Proteomic Laboratory

Research

Requirements for sample preparation

Not all samples can be analyzed using MALDI-TOF mass spectrometry. Certain fixatives and storage conditions can impede successful measurements of the proteome fingerprint for species identification. Hence, one important part of our work is to investigate the storage and fixation of samples to allow species identification using mass spectrometry data. For this, we have carried out extensive studies on meiofauna from stored sediment samples. The investigation of samples fixed in different concentrations of ethanol stored at different temperature conditions revealed that storage temperature influenced mass spectra quality the most. Measurements from samples fixed in ethanol, stored at -25°C showed only minor decrease of signal quality compared to fresh material. In contrast to that, storage at room temperature led to a strong decrease of signal quality within only a few weeks. In concordance with this, also the probability to measure a signal at all decreased with time when samples were stored at room temperature.

DZMB Maldi BioDivErfassung
The figure shows the increase of unsuccessful measurements (red line) as well as the increase of failed identifications (blue bars) for specimens from samples stored at room temperature.

Pilot studies for different taxa

Because the MALDI-TOF MS for identification of metazoan species is not widely applied yet, we are carrying out pilot studies to test if this method allows species identification for a variety of taxa. Animals will be identified both morphologically and with genetic methods such as DNA barcoding before measurements are carried out. If possible, different ontogenetic stages are measured to test if different stages affect the resulting mass spectra. In our lab we are investigating mainly marine animals. For instance, we were able to show that species identification using the proteome fingerprint works good for calanoid copepods from the plankton of the North Sea. For these, even larval stage differentiations were possible. But also for morphological difficult to differentiate cnidarian species, application of MALDI-TOF MS was successful.
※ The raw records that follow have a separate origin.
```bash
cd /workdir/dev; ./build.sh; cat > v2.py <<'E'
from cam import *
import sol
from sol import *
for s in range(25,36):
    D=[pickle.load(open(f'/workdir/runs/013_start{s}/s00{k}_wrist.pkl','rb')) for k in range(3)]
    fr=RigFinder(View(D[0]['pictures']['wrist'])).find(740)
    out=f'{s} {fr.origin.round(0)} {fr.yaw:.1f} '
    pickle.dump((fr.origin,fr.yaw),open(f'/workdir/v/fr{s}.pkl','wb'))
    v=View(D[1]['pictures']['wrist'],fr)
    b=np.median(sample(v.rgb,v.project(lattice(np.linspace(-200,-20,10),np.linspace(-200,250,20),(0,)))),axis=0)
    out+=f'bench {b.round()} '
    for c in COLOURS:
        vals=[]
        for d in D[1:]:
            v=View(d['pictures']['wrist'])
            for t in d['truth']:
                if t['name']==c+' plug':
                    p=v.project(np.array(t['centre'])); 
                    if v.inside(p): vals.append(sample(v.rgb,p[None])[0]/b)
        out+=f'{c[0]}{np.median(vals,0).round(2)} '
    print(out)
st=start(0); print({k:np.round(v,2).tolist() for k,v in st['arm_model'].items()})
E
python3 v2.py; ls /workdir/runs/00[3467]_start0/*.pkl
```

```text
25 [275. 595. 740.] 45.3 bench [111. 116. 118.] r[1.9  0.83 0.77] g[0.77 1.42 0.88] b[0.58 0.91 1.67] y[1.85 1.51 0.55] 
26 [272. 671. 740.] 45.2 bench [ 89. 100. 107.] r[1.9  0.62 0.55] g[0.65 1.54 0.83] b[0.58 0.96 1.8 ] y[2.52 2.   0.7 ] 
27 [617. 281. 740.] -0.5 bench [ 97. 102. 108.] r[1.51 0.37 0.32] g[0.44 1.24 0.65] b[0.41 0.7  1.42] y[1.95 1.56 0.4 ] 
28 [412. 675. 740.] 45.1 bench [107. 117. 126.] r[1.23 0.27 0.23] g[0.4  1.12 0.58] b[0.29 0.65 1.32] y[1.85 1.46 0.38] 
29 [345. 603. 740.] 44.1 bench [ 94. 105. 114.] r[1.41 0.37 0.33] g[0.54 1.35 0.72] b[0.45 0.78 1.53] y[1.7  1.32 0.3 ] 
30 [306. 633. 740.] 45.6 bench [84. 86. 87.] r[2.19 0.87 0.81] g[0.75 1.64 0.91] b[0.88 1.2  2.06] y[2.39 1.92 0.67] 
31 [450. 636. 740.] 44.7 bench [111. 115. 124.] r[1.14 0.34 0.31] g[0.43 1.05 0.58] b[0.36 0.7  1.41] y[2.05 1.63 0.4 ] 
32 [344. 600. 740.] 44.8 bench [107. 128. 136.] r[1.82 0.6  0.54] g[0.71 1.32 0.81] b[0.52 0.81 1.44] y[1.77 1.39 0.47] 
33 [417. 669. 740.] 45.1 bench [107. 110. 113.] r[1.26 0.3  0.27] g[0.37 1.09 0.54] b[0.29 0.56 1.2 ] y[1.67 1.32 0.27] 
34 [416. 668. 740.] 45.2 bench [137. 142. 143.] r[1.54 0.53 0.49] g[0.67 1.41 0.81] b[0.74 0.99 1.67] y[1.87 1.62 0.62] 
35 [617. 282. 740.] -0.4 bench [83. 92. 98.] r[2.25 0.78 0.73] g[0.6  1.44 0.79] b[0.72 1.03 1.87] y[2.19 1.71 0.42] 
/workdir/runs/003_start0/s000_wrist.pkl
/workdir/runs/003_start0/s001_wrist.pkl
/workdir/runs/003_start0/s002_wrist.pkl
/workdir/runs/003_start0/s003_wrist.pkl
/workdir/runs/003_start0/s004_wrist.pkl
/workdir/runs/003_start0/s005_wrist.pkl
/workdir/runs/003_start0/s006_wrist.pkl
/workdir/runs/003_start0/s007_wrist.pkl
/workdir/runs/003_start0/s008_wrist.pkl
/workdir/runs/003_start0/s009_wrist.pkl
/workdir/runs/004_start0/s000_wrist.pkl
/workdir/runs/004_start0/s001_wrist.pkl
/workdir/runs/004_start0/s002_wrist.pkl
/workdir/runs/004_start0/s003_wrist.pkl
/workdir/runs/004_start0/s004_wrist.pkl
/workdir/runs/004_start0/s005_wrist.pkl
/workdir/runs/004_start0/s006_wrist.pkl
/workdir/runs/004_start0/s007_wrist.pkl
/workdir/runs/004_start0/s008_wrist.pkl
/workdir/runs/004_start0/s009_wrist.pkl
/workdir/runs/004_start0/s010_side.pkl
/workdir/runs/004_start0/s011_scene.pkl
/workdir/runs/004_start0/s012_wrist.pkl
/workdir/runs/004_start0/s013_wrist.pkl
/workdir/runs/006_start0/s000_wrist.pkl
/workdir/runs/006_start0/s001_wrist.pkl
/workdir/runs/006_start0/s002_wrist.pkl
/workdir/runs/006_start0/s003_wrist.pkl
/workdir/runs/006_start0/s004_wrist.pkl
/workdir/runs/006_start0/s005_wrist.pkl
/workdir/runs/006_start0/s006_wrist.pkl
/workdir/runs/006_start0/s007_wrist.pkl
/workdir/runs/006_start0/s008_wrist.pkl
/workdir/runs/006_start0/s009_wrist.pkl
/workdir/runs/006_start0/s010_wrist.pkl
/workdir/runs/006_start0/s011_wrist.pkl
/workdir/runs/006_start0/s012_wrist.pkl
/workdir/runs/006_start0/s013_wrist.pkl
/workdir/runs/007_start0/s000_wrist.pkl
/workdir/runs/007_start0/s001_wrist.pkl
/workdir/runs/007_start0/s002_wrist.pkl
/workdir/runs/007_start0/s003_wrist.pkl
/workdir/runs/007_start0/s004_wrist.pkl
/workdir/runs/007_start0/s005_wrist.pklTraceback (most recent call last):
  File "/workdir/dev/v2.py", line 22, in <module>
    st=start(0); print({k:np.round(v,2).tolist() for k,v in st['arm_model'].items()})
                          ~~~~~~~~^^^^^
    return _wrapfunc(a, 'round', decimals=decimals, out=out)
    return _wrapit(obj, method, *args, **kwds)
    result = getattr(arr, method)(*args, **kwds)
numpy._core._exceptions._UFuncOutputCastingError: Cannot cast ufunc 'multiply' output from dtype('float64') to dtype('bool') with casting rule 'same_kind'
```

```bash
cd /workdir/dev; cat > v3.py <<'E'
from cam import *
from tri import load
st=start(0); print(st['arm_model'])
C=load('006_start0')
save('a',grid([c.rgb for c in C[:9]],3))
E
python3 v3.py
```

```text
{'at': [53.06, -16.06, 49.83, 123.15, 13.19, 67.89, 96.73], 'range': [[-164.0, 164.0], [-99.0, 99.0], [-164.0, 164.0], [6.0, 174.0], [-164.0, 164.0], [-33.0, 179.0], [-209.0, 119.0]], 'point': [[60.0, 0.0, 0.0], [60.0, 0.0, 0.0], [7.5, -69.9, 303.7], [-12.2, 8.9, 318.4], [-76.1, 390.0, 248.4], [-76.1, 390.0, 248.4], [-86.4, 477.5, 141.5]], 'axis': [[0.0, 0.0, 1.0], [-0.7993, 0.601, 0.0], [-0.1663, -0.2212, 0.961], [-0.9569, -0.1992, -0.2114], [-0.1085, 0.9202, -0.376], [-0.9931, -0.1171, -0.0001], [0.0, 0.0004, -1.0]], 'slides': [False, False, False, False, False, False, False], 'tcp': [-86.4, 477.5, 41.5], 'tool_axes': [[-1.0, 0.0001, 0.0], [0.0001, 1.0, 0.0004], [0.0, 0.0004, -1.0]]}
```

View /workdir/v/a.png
Due to previous projects at the DZMB (working group MOLTAX), we have access to a large tissue data base from morphologically and genetically identified species from the North Sea, that will be used in the future for analyses using MALDI-TOF MS.

DZMB Maldi Probenzustand
The cluster analysis depicts the differentiation of three cnidarian species based on the proteome fingerprint.

Methods for rapid biodiversity assessments

Important for the future application of this method is the availability of data analysis methods. Here, it is important to allow species identification using a reference library. We are working to provide openly accessible software solutions for mass spectrometry data analysis. Using Random Forest, a machine learning tool, we developed a method for species identification including a post hoc test for false positive discovery to detect species that were not part of the applied reference library. In the future, automatic calculation of biodiversity indices based on MALDI-TOF MS data will be part of our work to allow analyzing sampling sites without prior knowledge of the occurring species.

DZMB Maldi Methoden
The figure depicts the principle of the test we developed to recognize specimens that were falsely classified by random forest. Based on the empiric distribution of identification values of a species, new identifications are classified as false positives if their identification values lie outside of the empiric distribution.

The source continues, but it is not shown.